Our results show that 192 IgG- Saporin causing cholinergic denervation of the hippocampus (intraseptal) alters spatial memory processes, and denervation of the cortex (NBM) alters attention. At least in the hippocampus, there is evidence that attenuated serotonergic tone contributes to reduce the magnitude of spatial working memory deficits due to the cholinergic damage. Although this is probably not the only mechanism involved, we have recently found that a 5,7-DHT-induced serotonergic denervation of the hippocampus could facilitate the electrically-evoked release of acetylcholine from hippocampal slices, and that this facilitation was abolished by intrahippocampal grafts rich in serotonergic neurons.8 Thus, 192 IgG- Saporin kills cholinergic neurons and, under circumstances, cognitive functions. Depending on how the lesion is produced, it seems that killing serotonergic neurons may be an inimical collaborator or a benevolent disparager as to the cognitive malevolence of 192 IgG-Saporin.

References

  1. Bartus RT, Dean RL3rd, Beer B, Lippa AS (1982) Science 217: 408-414.
  2. Cassel JC, Jeltsch H (1995) Neurosci 69:1-41.
  3. Wrenn CC, Wiley RG (1998) Int J Dev Neurosci 16:595-602.
  4. Lehmann O, Jeltsch H, Lehnardt O, Pain L,Lazarus C, Cassel JC (2000) Eur J Neurosci 12:67-79.
  5. Lehmann O, Jeltsch H, Lazarus C, Tritschler L, Bertrand F, Cassel JC (2002) Pharmacol Biochem Behav 72:899-912, 2002.
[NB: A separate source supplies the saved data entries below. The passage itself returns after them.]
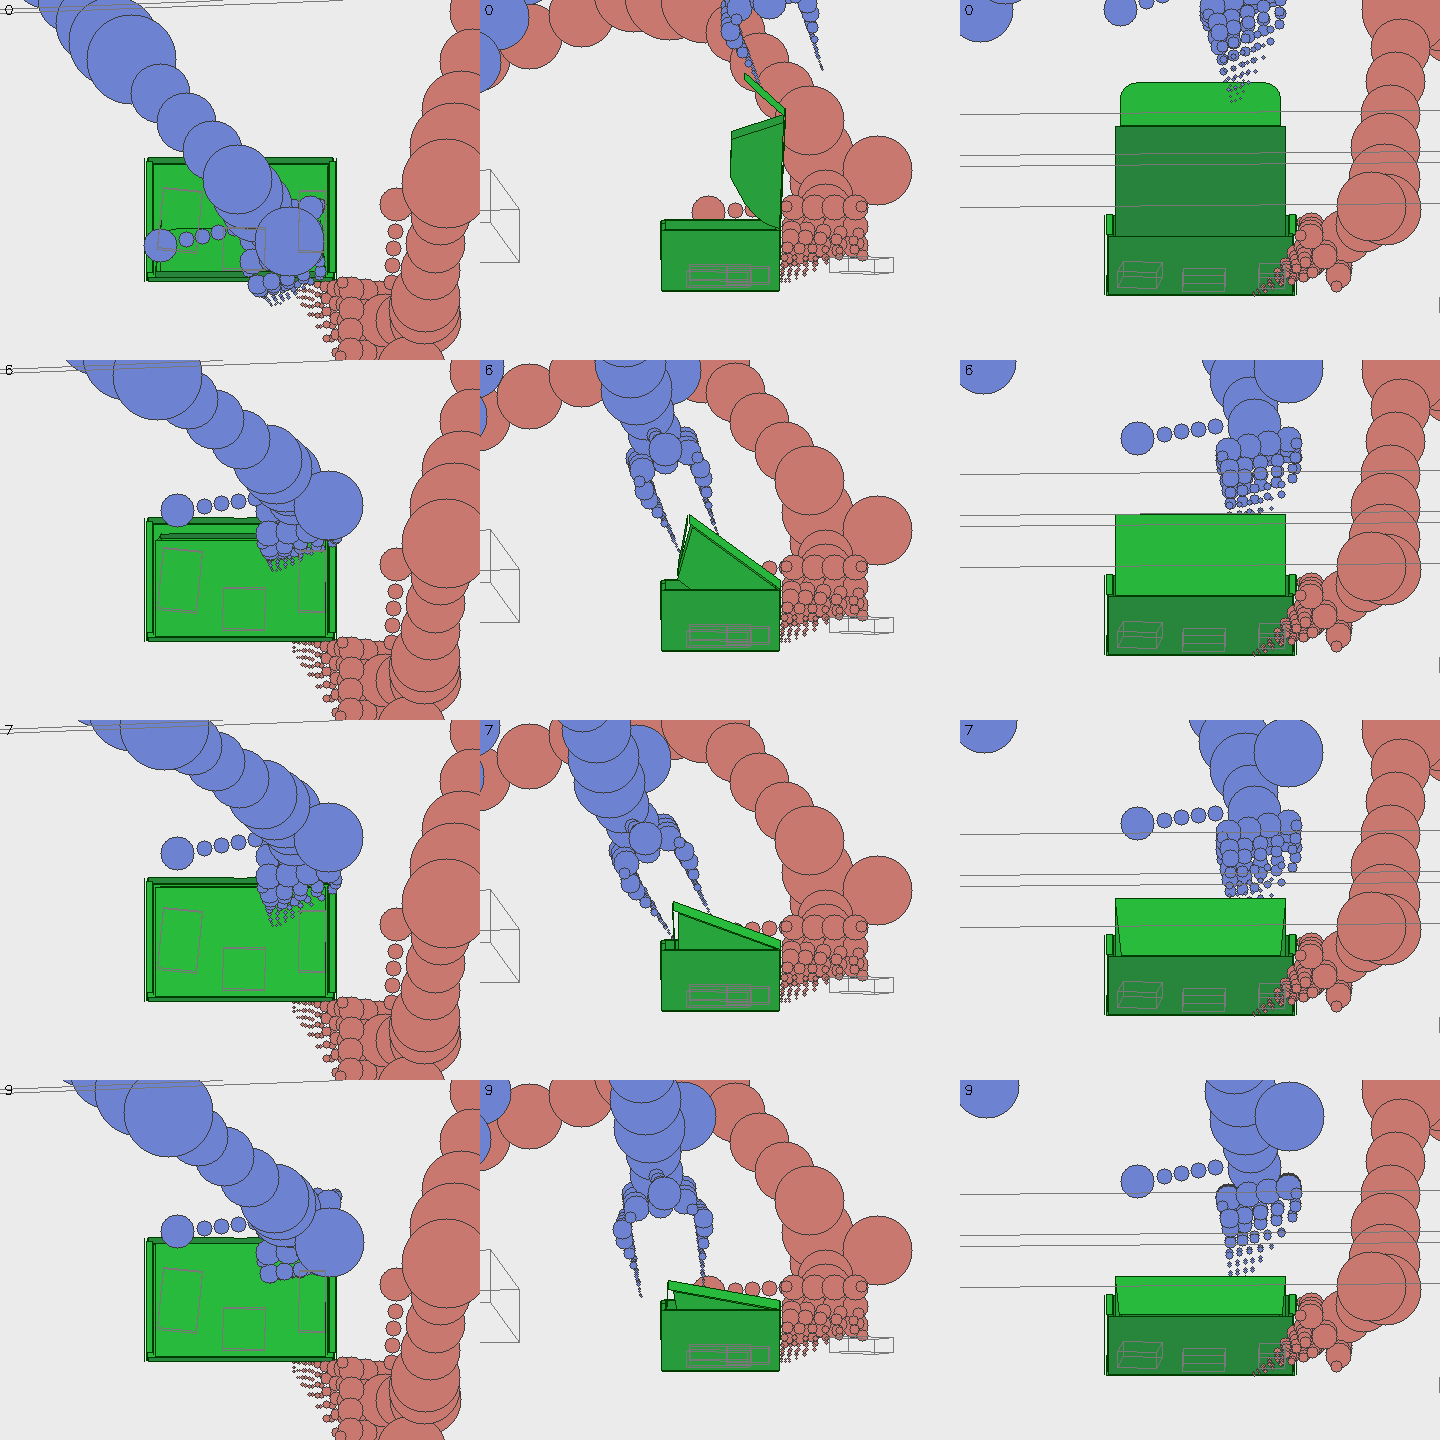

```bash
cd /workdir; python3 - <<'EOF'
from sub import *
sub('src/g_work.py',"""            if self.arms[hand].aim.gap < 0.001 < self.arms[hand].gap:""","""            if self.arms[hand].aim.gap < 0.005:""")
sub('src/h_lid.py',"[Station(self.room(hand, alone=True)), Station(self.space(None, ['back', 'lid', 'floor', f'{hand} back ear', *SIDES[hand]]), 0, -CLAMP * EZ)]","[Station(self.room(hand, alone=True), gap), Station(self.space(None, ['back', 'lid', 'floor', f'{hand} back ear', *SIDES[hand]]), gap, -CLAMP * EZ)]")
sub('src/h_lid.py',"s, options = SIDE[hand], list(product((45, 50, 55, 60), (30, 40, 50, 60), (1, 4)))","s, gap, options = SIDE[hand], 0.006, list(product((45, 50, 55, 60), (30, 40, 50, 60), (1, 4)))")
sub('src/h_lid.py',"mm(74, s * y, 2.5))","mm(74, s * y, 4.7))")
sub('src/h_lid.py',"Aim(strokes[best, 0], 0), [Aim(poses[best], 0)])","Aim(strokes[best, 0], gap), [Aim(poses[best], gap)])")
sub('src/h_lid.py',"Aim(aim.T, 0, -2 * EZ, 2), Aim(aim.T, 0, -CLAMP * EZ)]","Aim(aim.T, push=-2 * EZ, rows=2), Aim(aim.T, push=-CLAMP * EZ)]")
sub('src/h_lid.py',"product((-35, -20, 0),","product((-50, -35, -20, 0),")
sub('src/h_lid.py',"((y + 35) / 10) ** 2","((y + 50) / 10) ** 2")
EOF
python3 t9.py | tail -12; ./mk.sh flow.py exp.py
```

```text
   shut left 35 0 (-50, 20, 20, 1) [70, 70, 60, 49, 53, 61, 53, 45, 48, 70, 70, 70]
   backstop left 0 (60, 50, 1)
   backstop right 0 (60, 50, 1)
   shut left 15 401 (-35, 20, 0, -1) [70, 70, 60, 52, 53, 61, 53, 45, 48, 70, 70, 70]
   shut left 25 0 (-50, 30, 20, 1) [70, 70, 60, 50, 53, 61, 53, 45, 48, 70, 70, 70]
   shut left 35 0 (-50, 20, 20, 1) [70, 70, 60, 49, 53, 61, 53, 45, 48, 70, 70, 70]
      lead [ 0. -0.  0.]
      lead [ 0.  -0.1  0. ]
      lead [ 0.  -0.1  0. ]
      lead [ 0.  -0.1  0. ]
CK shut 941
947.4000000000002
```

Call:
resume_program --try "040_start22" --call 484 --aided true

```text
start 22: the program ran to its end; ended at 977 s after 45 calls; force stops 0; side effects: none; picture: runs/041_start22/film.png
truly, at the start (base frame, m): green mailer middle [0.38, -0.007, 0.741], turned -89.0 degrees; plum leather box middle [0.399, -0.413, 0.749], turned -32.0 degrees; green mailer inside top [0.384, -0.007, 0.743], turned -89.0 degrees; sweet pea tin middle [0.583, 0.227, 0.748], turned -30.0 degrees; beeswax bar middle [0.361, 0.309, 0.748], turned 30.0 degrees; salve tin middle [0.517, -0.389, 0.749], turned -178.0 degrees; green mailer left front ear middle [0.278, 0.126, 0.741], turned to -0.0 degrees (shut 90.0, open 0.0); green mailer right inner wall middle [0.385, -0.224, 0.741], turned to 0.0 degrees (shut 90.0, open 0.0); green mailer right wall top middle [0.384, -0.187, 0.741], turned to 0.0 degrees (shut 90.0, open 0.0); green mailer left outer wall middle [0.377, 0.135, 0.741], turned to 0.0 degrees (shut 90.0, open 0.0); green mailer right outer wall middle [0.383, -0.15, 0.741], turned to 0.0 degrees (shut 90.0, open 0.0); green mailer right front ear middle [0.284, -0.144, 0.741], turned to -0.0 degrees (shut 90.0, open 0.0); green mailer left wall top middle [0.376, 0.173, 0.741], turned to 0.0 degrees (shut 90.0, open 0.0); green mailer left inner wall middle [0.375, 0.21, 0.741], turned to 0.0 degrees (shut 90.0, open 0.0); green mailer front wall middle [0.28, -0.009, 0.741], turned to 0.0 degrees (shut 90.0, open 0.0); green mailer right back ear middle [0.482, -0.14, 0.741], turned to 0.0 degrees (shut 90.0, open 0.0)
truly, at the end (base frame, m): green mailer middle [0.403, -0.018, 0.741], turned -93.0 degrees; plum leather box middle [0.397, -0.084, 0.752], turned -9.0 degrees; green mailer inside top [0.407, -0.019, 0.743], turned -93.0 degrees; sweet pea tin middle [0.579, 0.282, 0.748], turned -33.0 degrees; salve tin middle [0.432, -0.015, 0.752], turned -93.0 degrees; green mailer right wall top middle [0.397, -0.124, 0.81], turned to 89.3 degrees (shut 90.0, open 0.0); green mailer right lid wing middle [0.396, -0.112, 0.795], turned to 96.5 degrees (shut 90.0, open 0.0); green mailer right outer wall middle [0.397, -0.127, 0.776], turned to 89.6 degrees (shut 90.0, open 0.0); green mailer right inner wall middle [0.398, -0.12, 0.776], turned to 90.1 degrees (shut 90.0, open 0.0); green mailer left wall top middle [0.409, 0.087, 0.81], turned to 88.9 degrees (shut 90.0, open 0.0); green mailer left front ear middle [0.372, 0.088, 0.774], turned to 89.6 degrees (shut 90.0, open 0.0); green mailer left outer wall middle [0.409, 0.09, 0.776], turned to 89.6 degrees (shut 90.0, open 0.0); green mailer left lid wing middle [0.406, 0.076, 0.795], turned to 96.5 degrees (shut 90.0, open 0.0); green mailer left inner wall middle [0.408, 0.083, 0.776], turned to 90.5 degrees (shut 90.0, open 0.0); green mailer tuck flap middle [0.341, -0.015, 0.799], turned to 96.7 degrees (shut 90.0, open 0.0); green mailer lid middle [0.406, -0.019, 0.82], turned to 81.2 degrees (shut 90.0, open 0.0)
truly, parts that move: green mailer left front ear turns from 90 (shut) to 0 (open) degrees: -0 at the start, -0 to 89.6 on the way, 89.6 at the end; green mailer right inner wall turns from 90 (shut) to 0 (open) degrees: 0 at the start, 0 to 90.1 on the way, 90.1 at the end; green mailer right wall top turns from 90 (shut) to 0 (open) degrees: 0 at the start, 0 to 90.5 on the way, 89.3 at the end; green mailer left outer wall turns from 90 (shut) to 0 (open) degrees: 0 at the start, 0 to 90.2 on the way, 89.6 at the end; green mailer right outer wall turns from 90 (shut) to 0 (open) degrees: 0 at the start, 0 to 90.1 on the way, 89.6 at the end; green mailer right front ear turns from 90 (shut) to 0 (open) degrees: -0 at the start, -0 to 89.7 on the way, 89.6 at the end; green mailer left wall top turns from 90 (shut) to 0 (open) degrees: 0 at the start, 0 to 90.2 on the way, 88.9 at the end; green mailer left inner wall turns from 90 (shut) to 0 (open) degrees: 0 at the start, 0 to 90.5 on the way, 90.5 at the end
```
  6. Lehmann O, Bertrand F, Jeltsch H, Morer M, Lazarus C, Will B, Cassel JC (2002) Eur J Neurosci 15:1991-2006.
  7. Galani R, Lehmann O, Bolmont T, Aloy E, Bertrand F, Lazarus C, Jeltsch H, Cassel JC (2002) Physiol Behav 76:75-90.
  8. Birthelmer A, Schweizer T, Jeltsch H, Jackisch R, Cassel JC (In Press) Eur J Neurosci.